Elyx struggles up out of the gore of the still moving but no longer assembled creature. Wolf hovers over Dwyn's body and will let no one touch it. Pudgit throws lit torches on Dwyn from a distance until he burns in a hero's funeral. Wolf backs away, afraid of the fire: his human is gone and he does not know these humanoids. Matthonwy asks Delon wtf. Delon explains that that man had been the druid Forest Oracle, now possessed by one of three spirits once trapped in the Temple of Elemental Evil: Moksha Jehannum, the one called Fleshharrower. These were an ancient evil not seen in the world for many years, unkillable by any means known to man, be able to possess living souls on a whim. Of the others there is Turiya Herem, that one called Kingslaughterer, who was known to have gained the body of a subhuman beast: a great ape, and was creating armies of animals made insane by his malign presence, and driving them against humankind. The third, Samadhi Sheol, has not been seen, and no one knows what form he might have taken.

The three are agents of an evil older than time, and are just awakening. They are in league with the general onslaught on the civilized communities of the world man, dwarf, elf, fun folk, are all alike besieged in their homes by bloodthirsty evil that seeks nothing less than the conversion of the world into an inhospitable hellscape.

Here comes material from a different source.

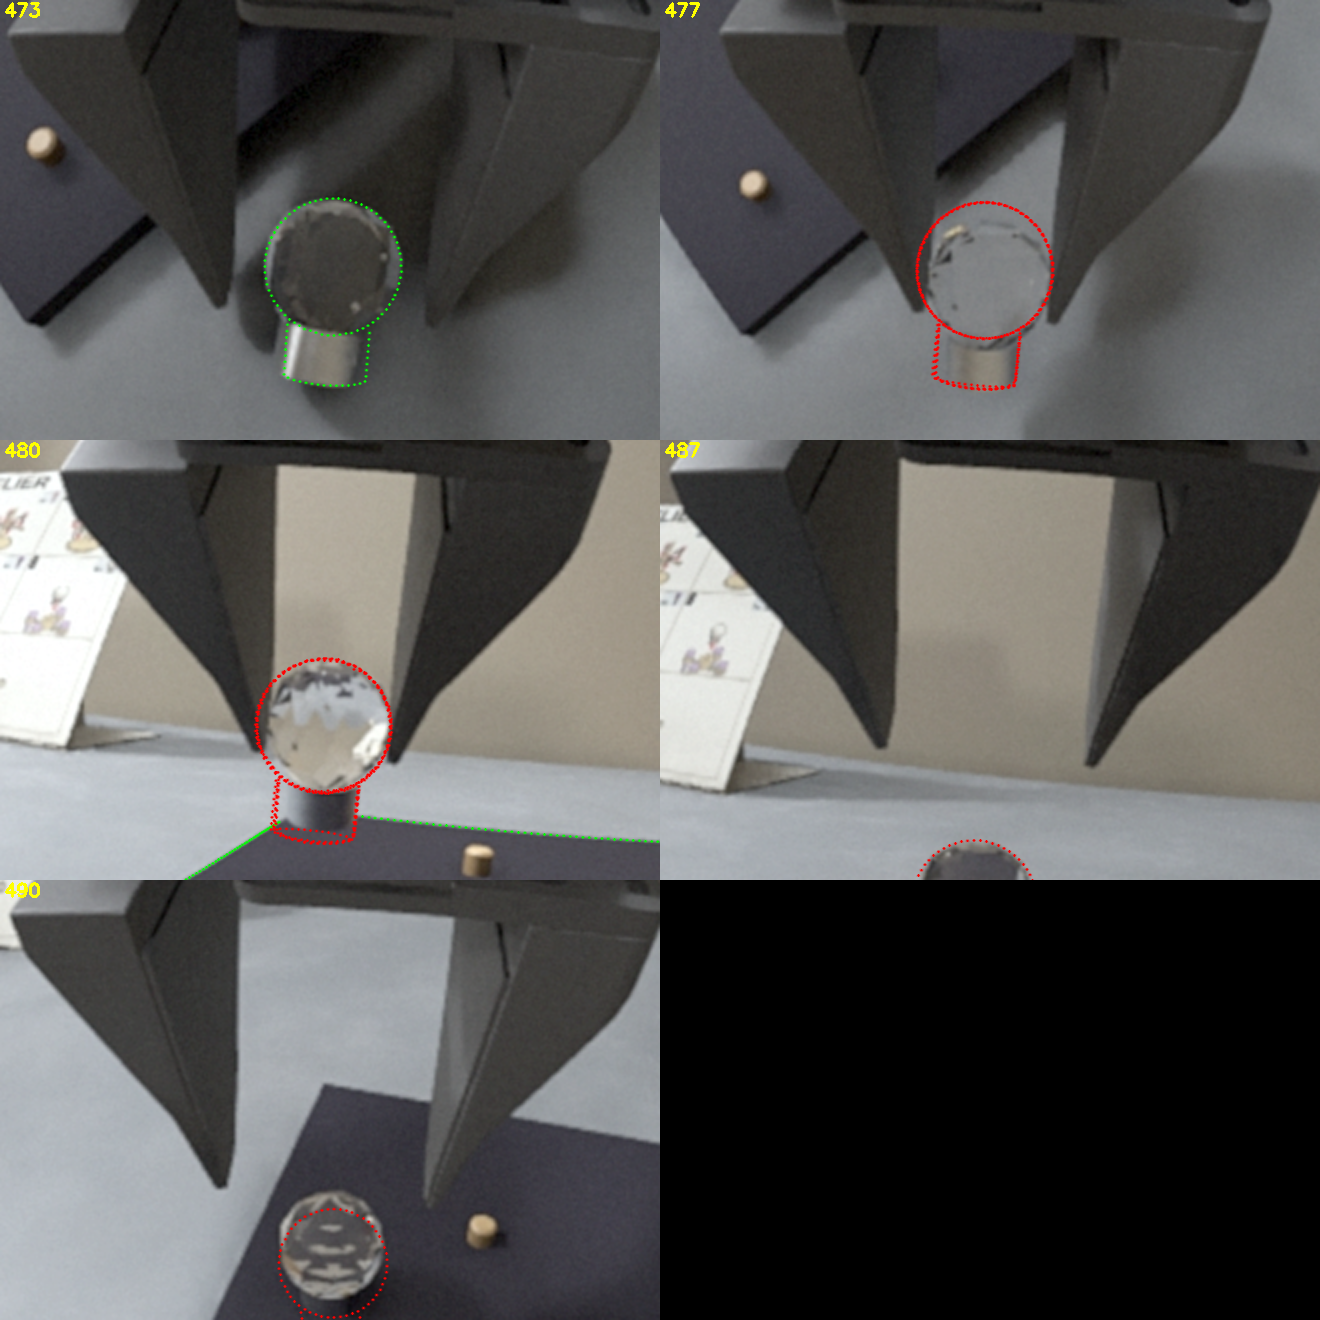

Nursing their own ancient grievances against the estabilshed civilizations, the dispossessed people of the realms - the goblins and orcs and bugbears - have thrown in, in no small numbers, with the agents of these evils, as have powerful, independent factions, like the giants, who have no love for man or dwarf or elf.

And Moksha Jehannum wants Elyx. The hand of a necromancer, willingly severed, is a powerful artifact, and if he had access to her physical presence, it could become more powerful still.

We leave our characters here, mourning their dead and contemplating their next move.

Mon, Dec. 16th, 2013 04:05 pm (UTC)
mordicai

Waromere alas not among the escapees!

Mon, Dec. 16th, 2013 09:56 pm (UTC)
kingtycoon

An epic size! Nearly 7 feet tall! Wonderful.

Seriously, nicely done. I love the clumsy semi-comic antics of PC and monster alike - they speak to a need I have for verisimilitude. That's stuff you don't see in movies.

Tue, Dec. 17th, 2013 07:21 am (UTC)
fordmadoxfraud

He grew nearly two feet!

I feel like "clumsy semi-comic antics" is basically my whole mojo.

Tue, Dec. 17th, 2013 02:15 pm (UTC)
mordicai

Marlon Wayans in the D&D movie is your cinema icon.